If Green Fuel approve, mandatory blending will start immediately at five
percent, rising to 20 percent by 2015, Deputy Prime Minister Arthur
Mutambara announced in Harare on Wednesday.
Green Fuel stopped ethanol production at its Chisumbanje plant in eastern
Zimbabwe early this year after failing to win government backing for
mandatory blending of petrol and ethanol, leaving the project, which was
touted as a solution for the country’s fuel supply problems, on the brink of
collapse.
Two private firms were developing the project under a build, operate and
transfer agreement with agro-parastatal ARDA, but a cabinet committee led by
Mutambara has recommended that the project should be turned into a joint
venture with the government.
“The Cabinet decision to convert the project from a build, operate and
transfer to a joint venture must be upheld and implemented within the
proposed timeline of two months,” Mutambara told a news conference.
“It must be noted that the ethanol plant is not on ARDA land, and was not
part of the BOT, which means this BOT arrangement was actually detrimental
to the national interest. In doing the BOT conversion to JV, due diligence
and investment or project valuation there is need for rigour and creativity.
“The veracity of the claim that US$600m has been invested must be
established, including the source of the financing. There must be robust and
creative valuation of the State’s asset contributions to the project, such
as the land (40 000ha).
“In fact, the State can easily bring to the project assets that will enable
it to achieve 51% ownership of if not higher. The work on converting the
project from a BOT to a JV must proceed speedily. In fact once concluded
this conversion to a joint venture will make most of the other technical and
business issues easily resolvable.”
Mutambara headed a ministerial taskforce to look into the Green Fuel crisis,
which included Energy Minister Elton Mangoma, Local Government Minister
Ignatius Chombo, Economic Planning Minister Tapiwa Mashakada and their
Public Works counterpart Joel Gabuza.
Cabinet stepped in after Mangoma refused the grant Green Fuel’s request for
mandatory blending insisting Green Fuel had failed to address various issues
including the compensation of hundreds of families displaced by the project
as well as the pricing and possible impact of its E10 blend on vehicles.
Mutamabra said mandatory blending would only be introduced when the project
was turned into a joint venture with the government.
“We cannot have mandatory blending for one private producer of ethanol. If
there were several producers, it might make sense,” he said.
“As a starting point, the mandatory blending should be at the 5% (E5) level.
This should be implemented immediately, on the assumption that the
conversion from the BOT to a joint venture is now irreversible.
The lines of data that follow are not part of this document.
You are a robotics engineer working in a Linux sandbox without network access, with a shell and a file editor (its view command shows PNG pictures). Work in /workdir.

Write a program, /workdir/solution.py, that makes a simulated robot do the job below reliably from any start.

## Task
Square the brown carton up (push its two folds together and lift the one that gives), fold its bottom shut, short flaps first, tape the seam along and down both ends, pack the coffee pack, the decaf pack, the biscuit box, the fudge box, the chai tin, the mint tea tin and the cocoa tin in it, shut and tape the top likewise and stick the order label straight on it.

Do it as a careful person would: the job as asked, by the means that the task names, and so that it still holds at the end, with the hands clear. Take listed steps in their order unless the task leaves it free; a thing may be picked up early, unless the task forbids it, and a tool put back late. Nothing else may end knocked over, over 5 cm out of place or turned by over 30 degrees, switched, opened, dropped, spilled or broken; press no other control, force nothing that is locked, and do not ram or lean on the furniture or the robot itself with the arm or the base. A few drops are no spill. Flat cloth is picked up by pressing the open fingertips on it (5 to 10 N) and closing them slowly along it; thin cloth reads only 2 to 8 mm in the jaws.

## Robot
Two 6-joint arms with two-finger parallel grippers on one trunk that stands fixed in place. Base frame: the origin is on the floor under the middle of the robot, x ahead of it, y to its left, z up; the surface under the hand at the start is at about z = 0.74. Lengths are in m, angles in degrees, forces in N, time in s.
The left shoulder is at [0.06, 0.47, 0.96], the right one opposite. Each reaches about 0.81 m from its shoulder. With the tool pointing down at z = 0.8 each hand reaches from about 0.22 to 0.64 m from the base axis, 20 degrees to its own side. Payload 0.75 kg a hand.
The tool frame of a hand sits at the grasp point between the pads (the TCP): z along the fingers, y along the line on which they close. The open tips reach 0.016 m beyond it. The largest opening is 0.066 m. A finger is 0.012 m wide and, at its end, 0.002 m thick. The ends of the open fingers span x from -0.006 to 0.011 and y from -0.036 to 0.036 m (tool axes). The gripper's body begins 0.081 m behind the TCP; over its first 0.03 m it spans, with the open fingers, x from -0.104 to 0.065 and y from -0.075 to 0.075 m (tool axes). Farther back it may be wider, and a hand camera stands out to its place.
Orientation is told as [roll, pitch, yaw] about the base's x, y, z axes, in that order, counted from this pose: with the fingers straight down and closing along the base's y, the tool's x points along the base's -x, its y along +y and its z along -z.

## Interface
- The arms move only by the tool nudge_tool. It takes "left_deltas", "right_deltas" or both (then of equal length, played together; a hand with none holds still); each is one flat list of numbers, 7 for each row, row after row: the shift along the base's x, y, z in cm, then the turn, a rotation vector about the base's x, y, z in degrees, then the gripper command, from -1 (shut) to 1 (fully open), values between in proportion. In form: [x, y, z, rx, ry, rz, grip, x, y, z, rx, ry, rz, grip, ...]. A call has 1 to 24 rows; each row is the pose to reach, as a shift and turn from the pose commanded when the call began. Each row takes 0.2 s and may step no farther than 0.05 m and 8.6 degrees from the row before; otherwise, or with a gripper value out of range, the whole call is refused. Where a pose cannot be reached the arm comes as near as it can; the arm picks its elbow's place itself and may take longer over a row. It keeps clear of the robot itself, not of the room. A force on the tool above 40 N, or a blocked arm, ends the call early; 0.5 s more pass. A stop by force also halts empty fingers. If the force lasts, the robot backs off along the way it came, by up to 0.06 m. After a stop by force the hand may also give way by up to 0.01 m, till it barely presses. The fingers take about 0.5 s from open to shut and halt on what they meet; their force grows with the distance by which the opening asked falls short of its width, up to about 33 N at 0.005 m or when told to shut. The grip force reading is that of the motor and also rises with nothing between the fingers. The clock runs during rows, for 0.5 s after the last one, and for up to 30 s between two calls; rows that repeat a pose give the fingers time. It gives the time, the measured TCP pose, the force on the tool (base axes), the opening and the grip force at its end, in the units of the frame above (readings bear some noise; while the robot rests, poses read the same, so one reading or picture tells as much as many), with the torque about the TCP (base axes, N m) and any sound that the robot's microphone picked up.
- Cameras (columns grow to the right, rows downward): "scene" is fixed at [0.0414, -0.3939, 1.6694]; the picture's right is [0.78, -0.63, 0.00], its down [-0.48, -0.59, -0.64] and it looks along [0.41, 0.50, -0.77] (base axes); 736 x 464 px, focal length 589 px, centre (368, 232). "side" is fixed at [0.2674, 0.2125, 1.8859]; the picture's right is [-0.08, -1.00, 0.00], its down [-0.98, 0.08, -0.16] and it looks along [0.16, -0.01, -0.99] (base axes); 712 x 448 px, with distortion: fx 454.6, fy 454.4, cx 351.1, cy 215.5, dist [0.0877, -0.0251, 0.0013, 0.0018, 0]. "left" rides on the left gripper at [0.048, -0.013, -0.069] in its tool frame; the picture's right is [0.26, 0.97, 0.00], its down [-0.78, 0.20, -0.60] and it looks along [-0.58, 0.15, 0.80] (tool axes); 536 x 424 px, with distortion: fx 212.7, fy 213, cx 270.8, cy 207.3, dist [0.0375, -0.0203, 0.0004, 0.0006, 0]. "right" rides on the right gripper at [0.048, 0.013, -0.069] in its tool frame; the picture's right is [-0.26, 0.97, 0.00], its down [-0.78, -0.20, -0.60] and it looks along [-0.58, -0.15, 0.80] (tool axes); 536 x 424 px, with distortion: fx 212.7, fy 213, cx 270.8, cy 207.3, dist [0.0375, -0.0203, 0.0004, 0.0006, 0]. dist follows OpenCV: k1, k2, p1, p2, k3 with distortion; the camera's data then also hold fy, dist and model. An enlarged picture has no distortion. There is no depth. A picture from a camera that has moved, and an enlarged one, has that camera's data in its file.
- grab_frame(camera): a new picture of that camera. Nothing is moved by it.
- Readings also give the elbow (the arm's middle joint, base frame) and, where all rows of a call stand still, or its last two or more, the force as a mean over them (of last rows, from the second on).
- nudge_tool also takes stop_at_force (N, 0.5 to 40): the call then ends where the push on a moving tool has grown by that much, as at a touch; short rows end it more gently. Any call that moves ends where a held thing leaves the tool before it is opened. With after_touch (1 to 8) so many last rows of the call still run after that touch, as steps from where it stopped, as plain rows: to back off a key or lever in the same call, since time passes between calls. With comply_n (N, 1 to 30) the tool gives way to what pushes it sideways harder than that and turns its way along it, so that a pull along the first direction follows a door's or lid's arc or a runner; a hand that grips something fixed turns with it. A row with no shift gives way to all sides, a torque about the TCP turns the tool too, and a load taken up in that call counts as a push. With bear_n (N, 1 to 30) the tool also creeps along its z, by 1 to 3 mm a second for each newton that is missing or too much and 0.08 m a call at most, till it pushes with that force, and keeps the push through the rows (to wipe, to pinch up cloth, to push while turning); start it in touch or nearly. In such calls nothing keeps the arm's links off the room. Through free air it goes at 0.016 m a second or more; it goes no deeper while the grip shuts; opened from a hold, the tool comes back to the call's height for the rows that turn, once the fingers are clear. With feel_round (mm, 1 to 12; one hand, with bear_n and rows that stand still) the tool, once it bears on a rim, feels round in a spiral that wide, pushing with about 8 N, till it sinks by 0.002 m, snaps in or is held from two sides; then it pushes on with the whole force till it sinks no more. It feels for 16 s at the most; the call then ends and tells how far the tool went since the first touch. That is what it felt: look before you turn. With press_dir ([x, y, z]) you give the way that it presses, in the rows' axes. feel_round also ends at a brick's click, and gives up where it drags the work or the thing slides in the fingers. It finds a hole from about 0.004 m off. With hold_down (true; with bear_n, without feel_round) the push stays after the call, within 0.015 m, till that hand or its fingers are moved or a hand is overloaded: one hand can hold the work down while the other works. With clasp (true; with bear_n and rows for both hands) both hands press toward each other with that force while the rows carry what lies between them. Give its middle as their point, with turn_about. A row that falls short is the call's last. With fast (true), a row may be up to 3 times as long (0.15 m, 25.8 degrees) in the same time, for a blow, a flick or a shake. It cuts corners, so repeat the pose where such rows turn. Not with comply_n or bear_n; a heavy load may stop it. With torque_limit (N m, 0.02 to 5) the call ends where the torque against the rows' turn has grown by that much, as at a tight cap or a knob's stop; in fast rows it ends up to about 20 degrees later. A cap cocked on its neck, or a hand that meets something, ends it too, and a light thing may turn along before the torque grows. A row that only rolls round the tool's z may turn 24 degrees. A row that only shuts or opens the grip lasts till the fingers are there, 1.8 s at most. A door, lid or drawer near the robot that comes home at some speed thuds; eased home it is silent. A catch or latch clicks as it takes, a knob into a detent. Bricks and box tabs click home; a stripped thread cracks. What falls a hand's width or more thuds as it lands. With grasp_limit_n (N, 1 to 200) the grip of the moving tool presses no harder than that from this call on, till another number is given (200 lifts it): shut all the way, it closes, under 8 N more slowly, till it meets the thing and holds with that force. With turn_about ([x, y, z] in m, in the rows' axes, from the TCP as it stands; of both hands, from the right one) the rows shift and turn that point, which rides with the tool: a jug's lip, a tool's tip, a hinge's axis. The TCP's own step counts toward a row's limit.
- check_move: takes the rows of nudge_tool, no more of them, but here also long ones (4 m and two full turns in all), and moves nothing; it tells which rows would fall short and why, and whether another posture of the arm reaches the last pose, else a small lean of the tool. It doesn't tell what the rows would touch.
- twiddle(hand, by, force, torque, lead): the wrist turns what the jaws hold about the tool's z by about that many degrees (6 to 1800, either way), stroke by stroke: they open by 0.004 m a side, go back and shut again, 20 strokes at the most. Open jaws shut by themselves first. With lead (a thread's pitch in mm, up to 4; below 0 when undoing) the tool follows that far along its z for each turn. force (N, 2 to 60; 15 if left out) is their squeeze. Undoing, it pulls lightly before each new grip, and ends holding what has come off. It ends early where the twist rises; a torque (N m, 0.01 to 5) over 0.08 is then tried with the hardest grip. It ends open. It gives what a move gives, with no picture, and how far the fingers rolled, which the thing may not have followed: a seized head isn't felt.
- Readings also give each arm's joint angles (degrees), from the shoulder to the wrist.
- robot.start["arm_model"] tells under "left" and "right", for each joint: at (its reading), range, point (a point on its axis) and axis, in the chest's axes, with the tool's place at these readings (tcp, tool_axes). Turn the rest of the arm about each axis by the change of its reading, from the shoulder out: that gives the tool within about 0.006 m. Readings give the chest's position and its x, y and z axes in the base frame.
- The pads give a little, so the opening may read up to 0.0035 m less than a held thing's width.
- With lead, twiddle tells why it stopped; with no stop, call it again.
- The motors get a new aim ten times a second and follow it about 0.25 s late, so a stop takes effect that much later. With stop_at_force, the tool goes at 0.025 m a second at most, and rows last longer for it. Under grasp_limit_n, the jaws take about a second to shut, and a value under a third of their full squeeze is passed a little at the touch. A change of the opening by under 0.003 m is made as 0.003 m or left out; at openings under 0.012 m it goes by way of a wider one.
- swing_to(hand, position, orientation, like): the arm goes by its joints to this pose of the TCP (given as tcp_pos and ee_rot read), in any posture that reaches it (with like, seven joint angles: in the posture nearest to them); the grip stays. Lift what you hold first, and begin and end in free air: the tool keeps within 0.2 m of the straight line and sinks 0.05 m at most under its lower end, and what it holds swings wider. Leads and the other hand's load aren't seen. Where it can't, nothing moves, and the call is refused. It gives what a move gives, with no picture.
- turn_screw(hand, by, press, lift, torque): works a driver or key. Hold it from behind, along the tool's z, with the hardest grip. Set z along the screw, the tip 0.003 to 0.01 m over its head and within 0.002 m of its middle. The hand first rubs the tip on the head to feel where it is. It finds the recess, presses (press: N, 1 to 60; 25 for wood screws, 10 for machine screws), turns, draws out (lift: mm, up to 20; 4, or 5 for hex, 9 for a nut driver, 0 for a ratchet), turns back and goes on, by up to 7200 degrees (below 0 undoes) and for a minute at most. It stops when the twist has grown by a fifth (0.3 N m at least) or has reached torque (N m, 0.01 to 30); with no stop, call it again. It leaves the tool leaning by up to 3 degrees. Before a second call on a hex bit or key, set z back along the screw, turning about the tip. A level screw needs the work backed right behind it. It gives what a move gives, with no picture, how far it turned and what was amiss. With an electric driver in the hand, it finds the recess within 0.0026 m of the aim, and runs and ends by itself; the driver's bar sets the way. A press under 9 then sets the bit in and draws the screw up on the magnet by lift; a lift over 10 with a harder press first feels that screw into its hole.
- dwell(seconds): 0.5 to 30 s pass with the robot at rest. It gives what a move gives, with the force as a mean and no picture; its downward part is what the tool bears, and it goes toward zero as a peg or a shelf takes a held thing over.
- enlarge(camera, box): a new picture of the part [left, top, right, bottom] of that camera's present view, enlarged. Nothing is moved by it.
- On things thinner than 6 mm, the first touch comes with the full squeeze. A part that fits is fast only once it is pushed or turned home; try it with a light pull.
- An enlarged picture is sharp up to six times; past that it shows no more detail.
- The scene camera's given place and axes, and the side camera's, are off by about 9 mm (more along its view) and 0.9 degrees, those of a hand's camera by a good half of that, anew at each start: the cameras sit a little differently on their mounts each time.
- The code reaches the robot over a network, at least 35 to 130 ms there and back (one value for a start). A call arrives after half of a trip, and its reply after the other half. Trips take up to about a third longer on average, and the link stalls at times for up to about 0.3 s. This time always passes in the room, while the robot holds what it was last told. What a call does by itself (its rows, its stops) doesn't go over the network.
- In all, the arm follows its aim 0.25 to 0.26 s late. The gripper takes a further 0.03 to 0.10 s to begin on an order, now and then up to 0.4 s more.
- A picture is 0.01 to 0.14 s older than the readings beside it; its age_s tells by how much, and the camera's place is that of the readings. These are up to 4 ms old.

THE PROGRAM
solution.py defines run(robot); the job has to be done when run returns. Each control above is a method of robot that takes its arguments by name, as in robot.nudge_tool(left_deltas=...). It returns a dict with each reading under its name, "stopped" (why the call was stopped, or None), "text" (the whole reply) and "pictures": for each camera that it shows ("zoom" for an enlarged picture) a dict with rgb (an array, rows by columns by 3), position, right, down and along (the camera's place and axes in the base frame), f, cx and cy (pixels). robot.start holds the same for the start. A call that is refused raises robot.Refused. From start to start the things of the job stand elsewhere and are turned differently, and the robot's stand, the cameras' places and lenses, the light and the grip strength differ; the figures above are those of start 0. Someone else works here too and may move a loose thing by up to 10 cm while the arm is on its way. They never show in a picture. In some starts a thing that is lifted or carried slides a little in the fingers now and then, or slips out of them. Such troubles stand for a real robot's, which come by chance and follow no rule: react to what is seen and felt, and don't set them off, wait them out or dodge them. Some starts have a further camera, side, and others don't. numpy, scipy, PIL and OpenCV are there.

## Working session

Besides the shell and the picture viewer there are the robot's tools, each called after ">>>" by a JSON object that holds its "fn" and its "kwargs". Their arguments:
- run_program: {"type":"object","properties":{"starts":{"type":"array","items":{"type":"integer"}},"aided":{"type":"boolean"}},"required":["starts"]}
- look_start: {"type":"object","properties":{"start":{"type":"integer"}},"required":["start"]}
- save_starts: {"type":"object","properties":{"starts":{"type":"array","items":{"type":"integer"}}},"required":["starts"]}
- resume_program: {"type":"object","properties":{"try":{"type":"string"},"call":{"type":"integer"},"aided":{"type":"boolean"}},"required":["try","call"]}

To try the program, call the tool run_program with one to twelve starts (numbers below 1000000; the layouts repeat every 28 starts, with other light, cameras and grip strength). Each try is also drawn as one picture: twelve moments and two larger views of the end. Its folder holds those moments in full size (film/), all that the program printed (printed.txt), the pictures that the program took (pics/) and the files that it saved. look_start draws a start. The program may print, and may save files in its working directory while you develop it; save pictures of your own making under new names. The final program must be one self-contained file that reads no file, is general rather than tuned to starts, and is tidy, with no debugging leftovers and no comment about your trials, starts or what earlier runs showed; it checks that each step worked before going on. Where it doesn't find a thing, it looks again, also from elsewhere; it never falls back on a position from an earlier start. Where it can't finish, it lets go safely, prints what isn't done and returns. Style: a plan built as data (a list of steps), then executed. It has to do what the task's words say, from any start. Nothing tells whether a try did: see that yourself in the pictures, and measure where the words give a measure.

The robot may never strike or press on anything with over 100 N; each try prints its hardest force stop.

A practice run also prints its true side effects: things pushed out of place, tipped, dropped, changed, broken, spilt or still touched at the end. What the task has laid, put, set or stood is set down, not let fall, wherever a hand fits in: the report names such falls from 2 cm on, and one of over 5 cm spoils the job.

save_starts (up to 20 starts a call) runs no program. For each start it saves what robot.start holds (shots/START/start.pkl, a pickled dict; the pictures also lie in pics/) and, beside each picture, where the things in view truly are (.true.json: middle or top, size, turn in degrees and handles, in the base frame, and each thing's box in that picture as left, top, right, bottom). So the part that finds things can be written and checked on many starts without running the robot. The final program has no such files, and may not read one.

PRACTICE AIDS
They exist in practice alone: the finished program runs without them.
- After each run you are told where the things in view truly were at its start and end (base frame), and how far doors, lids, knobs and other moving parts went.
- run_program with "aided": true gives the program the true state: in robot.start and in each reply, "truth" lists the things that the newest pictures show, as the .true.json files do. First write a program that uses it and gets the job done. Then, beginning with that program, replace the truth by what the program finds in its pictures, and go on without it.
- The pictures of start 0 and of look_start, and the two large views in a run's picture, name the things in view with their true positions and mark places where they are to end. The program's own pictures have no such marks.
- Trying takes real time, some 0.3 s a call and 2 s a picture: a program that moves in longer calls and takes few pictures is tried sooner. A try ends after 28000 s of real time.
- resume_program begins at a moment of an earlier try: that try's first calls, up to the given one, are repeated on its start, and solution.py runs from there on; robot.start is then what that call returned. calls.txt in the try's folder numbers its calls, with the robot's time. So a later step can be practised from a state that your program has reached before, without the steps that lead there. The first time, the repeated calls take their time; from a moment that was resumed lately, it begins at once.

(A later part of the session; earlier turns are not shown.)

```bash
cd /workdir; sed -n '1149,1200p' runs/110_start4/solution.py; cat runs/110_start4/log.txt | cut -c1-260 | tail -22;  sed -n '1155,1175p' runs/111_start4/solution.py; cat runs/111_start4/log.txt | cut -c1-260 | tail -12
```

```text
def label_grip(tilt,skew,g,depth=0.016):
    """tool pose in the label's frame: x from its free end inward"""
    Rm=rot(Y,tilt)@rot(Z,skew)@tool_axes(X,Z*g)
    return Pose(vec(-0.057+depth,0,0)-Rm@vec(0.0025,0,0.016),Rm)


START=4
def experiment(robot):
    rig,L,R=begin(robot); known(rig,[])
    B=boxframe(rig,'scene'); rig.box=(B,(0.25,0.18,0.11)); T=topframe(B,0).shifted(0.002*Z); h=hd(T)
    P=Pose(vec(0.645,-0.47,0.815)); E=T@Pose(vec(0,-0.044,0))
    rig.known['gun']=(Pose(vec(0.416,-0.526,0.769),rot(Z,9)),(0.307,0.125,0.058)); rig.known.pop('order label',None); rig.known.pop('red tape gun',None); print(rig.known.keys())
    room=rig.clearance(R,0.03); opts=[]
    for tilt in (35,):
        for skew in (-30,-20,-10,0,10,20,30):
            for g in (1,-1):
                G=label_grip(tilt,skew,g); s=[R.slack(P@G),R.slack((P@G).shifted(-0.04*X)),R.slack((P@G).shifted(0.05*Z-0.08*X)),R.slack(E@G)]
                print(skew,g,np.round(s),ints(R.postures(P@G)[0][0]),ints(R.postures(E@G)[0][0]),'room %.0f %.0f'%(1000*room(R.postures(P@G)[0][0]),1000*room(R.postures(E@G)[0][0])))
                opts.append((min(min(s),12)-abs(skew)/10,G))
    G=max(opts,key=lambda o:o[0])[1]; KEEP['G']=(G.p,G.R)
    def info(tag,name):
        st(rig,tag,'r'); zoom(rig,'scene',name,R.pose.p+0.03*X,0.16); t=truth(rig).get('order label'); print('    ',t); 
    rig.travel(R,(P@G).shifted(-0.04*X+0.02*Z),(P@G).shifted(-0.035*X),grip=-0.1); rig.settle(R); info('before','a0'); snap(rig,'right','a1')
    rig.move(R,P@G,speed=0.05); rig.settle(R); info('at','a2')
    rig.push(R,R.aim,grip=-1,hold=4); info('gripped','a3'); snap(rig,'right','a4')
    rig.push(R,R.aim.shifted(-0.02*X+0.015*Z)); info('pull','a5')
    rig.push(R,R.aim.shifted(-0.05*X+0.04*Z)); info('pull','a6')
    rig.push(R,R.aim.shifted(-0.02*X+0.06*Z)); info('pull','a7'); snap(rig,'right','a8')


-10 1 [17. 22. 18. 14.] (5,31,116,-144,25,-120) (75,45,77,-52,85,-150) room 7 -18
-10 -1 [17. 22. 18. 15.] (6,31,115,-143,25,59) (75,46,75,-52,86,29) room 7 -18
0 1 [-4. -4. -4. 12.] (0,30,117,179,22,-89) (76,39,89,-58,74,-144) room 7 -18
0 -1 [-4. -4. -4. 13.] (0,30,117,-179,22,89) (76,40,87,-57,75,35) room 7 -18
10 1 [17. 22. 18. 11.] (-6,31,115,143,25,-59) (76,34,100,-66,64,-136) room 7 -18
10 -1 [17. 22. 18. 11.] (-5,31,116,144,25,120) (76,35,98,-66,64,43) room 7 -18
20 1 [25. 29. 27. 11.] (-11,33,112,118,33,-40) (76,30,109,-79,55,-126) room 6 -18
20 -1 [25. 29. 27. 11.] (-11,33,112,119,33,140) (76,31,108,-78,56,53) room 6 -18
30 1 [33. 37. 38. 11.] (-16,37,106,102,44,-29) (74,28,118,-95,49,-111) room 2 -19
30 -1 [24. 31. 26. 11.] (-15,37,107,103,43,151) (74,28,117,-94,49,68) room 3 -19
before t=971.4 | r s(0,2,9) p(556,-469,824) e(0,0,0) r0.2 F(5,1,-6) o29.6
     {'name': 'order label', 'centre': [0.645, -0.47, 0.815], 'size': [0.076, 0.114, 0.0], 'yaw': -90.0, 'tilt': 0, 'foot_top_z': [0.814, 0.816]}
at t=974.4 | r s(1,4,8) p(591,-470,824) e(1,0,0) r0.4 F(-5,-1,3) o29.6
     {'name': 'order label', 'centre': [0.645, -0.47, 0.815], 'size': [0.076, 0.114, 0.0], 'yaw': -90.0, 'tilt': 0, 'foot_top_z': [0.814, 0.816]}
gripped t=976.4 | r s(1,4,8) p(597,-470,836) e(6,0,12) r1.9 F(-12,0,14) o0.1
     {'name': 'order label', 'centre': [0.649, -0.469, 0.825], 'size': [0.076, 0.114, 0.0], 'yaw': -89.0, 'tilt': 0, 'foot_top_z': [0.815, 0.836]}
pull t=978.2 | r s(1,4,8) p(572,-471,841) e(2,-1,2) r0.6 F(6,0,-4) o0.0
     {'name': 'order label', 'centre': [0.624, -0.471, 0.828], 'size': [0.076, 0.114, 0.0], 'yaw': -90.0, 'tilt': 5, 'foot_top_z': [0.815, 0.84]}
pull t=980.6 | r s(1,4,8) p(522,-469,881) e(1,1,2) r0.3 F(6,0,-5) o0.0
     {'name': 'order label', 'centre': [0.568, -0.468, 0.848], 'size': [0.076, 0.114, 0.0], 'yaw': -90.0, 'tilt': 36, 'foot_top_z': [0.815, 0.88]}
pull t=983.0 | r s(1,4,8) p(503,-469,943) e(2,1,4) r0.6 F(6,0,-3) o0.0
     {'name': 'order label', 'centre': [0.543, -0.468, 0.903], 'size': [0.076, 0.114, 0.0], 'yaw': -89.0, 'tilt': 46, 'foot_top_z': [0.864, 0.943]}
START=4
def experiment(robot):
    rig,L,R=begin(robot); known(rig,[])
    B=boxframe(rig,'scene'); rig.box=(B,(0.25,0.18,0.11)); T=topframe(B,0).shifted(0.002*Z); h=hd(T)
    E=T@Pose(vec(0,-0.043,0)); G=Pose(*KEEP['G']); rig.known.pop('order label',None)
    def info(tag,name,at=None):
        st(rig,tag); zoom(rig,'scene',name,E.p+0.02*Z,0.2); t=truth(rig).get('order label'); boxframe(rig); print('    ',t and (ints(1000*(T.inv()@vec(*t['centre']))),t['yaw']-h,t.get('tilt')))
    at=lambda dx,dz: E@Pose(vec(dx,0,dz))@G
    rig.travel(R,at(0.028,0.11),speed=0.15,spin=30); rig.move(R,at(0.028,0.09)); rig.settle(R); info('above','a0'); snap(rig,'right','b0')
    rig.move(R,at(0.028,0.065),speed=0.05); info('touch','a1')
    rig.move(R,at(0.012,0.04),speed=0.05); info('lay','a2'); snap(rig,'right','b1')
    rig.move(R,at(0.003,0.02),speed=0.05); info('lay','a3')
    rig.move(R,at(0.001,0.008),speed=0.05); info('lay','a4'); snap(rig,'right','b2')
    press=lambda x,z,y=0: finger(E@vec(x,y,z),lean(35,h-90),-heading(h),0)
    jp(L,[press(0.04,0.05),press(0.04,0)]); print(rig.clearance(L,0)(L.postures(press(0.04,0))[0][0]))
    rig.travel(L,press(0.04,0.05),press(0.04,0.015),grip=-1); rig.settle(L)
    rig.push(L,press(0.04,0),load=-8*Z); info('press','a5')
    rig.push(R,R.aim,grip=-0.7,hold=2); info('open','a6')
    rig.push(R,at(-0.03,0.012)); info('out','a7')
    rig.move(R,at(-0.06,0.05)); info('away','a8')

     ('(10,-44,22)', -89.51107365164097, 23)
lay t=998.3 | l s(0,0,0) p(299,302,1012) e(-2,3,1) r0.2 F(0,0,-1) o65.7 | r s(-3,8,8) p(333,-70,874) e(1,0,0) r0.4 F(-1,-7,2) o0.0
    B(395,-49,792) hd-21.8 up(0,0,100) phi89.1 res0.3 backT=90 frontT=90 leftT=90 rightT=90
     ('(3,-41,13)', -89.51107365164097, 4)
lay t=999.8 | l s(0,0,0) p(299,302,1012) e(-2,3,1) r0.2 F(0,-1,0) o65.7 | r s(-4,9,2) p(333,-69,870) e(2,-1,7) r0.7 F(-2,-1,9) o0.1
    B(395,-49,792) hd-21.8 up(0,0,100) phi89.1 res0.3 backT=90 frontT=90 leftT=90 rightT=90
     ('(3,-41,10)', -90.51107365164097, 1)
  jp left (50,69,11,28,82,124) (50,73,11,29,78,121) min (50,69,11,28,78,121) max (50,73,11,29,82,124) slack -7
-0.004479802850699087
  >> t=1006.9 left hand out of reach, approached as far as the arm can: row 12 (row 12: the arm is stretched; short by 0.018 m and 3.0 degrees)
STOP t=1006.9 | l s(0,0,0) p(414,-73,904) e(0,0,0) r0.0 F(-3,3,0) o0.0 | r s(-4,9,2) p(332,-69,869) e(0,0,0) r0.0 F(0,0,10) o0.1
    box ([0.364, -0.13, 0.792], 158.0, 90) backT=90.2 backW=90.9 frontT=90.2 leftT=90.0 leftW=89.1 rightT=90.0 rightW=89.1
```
“E5 is also the ideal starting point because none of the car manufacturers
and sellers has a problem with that level of ethanol, whereas there were
complaints about certain vehicles’ compatibility with E10.”
Ministers are also pressing Green Fuel to immediately resettle and
compensate hundreds of families who were displaced by the project.
“Out of the total 1,754 households displaced from their communal lands… only
516 have been resettled. The company should immediately relocate the
outstanding 1,238 households who have not been relocated on irrigated land,”
Mutambara revealed.
“The company should immediately compensate households that lost crops in the
process of developing the project’s dams and canals in accordance with the
assessments of crop damages that were carried out by Agritex officials and
further enhanced and adjusted by information obtained directly from the
affected communities.
“It is unfortunate that some of these crops were insensitively ploughed down
by Green Fuel. This is completely unacceptable. A total of US$80,500 is due
to these households (and) this compensation must be paid immediately.”
He added: “The quantum of resources required to address these concerns are
quite insignificant compared to the financial scale of the project.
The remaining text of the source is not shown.